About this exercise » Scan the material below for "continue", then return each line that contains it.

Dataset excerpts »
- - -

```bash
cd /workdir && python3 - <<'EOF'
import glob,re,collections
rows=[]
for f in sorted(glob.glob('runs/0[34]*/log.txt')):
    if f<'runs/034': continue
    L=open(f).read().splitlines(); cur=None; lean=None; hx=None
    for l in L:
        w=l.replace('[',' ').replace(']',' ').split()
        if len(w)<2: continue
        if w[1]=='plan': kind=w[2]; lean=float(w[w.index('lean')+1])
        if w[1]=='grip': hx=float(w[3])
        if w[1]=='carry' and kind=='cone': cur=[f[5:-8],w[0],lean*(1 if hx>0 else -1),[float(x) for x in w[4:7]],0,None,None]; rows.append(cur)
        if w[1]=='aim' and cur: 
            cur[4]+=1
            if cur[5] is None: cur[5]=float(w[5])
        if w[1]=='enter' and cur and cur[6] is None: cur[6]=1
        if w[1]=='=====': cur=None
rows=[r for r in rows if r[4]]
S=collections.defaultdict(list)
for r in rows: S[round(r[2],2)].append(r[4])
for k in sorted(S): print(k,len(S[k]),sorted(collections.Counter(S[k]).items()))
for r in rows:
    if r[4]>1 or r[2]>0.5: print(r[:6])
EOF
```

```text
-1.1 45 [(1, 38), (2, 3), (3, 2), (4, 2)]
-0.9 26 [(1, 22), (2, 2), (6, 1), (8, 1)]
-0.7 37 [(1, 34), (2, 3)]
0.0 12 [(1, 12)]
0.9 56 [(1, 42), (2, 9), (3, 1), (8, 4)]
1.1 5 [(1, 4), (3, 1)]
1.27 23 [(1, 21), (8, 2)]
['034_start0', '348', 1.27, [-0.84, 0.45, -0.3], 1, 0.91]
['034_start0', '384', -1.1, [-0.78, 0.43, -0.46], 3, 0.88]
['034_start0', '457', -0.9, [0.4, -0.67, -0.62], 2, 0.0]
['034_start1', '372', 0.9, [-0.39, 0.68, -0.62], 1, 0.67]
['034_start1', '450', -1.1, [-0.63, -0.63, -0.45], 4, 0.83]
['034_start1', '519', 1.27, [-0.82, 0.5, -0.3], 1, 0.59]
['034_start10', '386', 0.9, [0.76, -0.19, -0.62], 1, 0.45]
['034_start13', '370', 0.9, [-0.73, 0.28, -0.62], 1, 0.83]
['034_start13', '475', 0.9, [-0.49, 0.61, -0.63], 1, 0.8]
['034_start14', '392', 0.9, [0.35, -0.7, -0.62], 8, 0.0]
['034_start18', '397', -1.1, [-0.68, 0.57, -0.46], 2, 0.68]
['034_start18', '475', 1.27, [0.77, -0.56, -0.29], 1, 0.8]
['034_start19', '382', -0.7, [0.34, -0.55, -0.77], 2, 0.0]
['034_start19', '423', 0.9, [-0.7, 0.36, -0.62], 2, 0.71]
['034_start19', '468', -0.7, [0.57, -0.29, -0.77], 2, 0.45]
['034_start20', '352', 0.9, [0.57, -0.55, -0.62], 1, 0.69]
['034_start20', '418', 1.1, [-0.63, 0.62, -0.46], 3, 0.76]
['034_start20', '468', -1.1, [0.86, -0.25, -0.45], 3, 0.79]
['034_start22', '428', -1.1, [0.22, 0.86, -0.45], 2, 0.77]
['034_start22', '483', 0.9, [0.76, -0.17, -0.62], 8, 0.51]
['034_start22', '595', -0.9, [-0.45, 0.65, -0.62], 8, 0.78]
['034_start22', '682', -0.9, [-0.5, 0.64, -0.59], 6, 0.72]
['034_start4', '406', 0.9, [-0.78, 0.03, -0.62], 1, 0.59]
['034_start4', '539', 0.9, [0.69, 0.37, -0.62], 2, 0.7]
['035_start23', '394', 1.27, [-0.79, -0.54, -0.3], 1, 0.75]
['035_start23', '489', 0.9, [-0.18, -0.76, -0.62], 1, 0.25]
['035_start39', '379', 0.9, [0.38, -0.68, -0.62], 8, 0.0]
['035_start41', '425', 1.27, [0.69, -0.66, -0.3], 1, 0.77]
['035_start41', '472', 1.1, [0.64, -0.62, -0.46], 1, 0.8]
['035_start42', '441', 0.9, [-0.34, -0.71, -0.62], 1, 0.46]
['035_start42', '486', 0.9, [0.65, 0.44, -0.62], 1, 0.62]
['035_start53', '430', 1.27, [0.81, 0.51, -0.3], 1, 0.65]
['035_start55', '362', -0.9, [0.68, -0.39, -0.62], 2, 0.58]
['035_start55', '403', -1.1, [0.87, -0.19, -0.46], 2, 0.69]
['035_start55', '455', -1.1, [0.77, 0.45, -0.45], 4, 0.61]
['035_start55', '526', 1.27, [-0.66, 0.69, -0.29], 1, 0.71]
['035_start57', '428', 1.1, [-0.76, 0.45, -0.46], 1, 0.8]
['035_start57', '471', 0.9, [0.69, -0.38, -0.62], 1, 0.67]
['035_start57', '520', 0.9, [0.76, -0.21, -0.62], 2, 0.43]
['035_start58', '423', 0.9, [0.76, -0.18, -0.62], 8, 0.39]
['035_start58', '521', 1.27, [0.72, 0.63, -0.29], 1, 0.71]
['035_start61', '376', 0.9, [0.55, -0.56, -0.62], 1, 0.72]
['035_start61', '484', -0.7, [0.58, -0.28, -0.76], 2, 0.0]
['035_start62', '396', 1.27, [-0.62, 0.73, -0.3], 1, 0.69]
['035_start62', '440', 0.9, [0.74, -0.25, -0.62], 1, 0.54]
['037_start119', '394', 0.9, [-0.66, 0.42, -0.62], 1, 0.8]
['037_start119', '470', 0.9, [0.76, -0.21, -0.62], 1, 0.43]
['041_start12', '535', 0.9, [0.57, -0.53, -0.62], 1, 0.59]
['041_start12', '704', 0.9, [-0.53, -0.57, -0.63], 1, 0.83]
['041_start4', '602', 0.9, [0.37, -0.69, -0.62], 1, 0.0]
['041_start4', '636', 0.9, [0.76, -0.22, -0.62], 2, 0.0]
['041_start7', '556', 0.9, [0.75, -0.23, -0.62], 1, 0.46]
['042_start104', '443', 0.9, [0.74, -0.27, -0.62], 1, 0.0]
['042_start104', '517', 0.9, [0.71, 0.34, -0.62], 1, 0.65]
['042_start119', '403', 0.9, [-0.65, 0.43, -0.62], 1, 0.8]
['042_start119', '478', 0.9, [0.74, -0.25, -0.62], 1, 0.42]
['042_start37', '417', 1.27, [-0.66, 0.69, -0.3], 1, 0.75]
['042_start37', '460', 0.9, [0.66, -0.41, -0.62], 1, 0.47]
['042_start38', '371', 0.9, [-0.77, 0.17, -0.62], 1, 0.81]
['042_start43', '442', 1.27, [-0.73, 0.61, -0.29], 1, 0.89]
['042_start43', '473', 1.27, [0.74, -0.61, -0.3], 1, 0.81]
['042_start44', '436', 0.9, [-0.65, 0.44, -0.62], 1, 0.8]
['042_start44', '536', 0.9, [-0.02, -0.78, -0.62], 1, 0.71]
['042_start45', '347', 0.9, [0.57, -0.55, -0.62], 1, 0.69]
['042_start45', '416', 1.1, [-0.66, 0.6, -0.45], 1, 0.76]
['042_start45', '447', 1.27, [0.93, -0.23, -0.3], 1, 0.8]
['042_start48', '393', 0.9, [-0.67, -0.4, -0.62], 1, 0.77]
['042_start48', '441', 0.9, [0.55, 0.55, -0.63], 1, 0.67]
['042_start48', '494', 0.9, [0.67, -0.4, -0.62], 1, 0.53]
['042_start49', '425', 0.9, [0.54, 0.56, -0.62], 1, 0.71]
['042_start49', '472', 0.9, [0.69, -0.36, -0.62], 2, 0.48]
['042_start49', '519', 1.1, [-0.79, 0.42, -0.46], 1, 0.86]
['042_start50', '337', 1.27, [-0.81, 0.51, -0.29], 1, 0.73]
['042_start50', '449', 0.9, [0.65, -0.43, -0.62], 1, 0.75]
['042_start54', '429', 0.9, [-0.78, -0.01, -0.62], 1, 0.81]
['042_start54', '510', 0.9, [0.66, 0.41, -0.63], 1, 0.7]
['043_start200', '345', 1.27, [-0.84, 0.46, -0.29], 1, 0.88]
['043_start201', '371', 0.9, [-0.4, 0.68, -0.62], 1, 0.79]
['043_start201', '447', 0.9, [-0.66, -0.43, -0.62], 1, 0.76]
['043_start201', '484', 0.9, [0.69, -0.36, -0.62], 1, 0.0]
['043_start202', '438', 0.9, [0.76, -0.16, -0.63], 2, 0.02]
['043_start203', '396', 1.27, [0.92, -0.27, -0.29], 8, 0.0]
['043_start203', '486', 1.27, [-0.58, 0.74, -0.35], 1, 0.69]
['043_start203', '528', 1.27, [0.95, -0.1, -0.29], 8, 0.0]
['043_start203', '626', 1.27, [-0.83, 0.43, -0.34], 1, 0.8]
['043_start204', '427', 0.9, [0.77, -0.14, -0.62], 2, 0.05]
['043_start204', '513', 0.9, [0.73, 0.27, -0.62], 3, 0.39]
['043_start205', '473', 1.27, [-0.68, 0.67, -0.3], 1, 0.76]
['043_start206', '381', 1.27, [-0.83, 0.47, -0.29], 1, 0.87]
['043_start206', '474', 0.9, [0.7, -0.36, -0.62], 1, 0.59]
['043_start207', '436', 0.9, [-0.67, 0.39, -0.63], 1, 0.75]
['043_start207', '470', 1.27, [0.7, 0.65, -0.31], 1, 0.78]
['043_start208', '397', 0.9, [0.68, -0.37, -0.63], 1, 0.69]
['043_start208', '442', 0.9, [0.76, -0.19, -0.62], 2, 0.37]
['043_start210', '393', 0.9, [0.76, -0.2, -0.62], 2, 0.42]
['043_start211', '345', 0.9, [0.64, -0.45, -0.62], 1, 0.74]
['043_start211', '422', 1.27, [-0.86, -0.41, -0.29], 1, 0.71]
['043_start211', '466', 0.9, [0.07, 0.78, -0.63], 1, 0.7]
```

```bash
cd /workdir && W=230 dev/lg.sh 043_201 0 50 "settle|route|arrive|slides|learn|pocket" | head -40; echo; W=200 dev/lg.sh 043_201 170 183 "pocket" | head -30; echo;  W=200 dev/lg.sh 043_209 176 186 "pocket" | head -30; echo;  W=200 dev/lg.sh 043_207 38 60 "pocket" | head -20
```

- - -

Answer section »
    if f<'runs/034': continue
        if len(w)<2: continue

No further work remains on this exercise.